Remove the brisket from the marinade and discard the marinade. Using your hands, apply the beef rub all over the meat. Place the brisket in a clean aluminum baking pan, place the pan in the smoker, and cook for 2 ½ hours at 350 degrees. Remove the pan from the smoker and cover it with aluminum foil. Put it back into the smoker and cook for another 1 ½ hours at 350 degrees or until the temperature in the point end of the meat reaches 205 degrees. Remove the pan from the smoker and wrap the pan, still covered with aluminum foil, in a thick blanket. Let it rest at room temperature for 3-4 hours. Unwrap the pan, discard the foil, and remove the brisket, taking care to save the the accumulated juices. Set the brisket aside. Strain the juices of all grease, and pour the juices into a medium saucepan. Warm the juices over medium heat, and allow them to come to a simmer.

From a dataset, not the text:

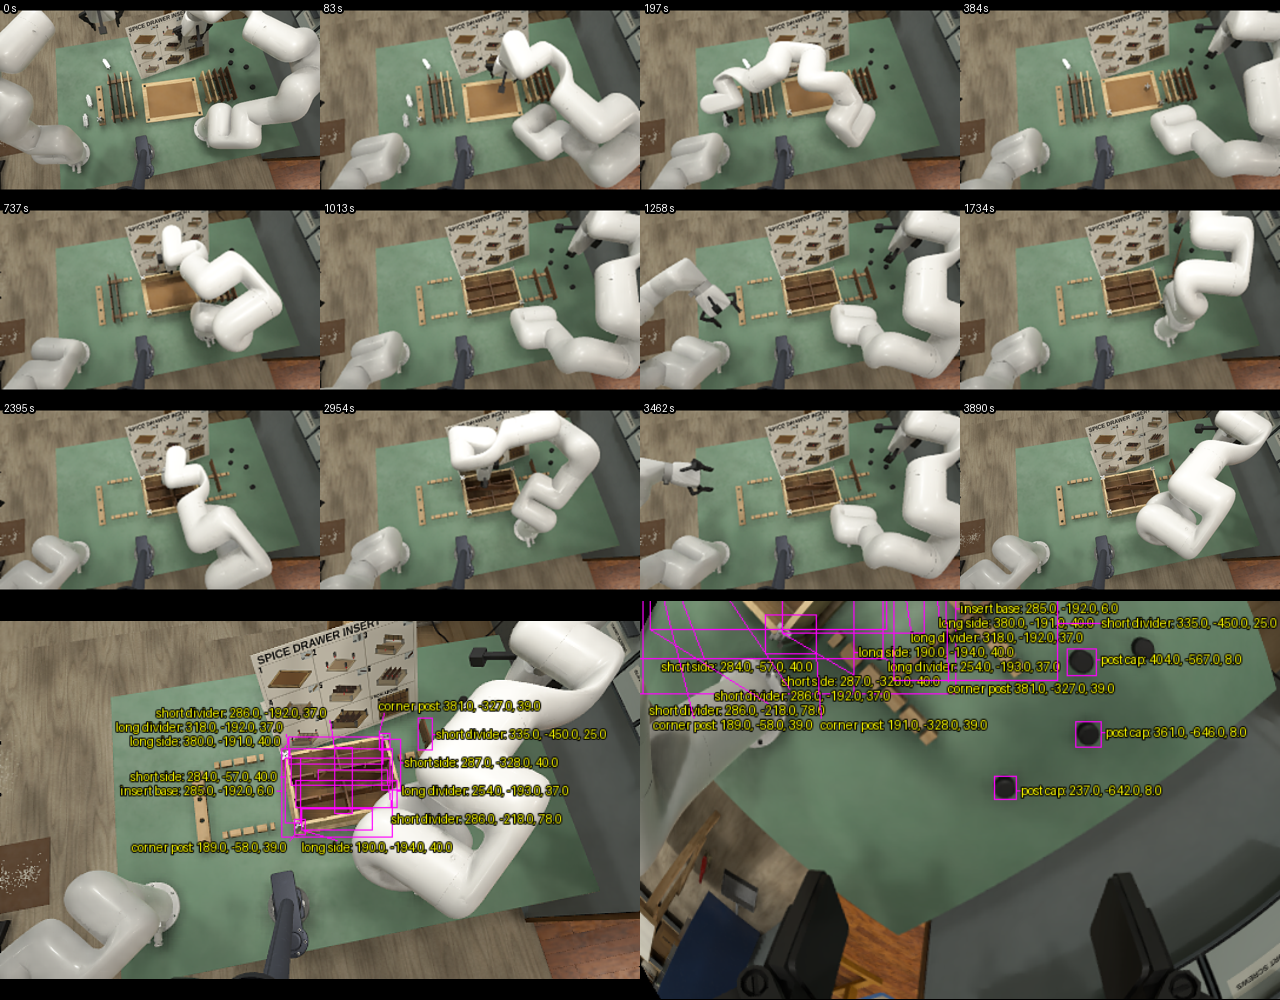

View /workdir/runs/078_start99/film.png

Meanwhile, slice the brisket against the grain; try to make the slices as consistently sized as possible. Place the slices on a warm platter and pour the juices over them. Serve immediately.

Printable Recipe

9 responses to “The Perfect Beef Brisket”

  1. Thank You for this!! Didn’t know what to cook for Christmas with the half of the family that is Jewish coming for the first time. They all love brisket and my husband just bought himself a Big Green Egg….

  2. Penny at Enjoying The Simple Things says:

    That looks and sounds delicious! We didn’t do turkey this year either. I cooked braised beef short ribs and parmesan cheese polenta.

  3. Monique says:

    Looks fabulous..no smoker here:( My SIL used to have one..maybe he still does:)

    • Penny says:

      I’m sure you will survive without this recipe, but it is darn good. Too cold in Canada to be grilling anyway. Can hardly wait to see all of your Christmas goodies Monique.

  4. Susan says:

    I love brisket! Wish I had a smoker to try this recipe, Penny. It looks wonderful!

  5. Greta says:

    Yummy! My husband spent a weekend with Myron Mixon learning different techniques and recipes. He learned a lot in that weekend!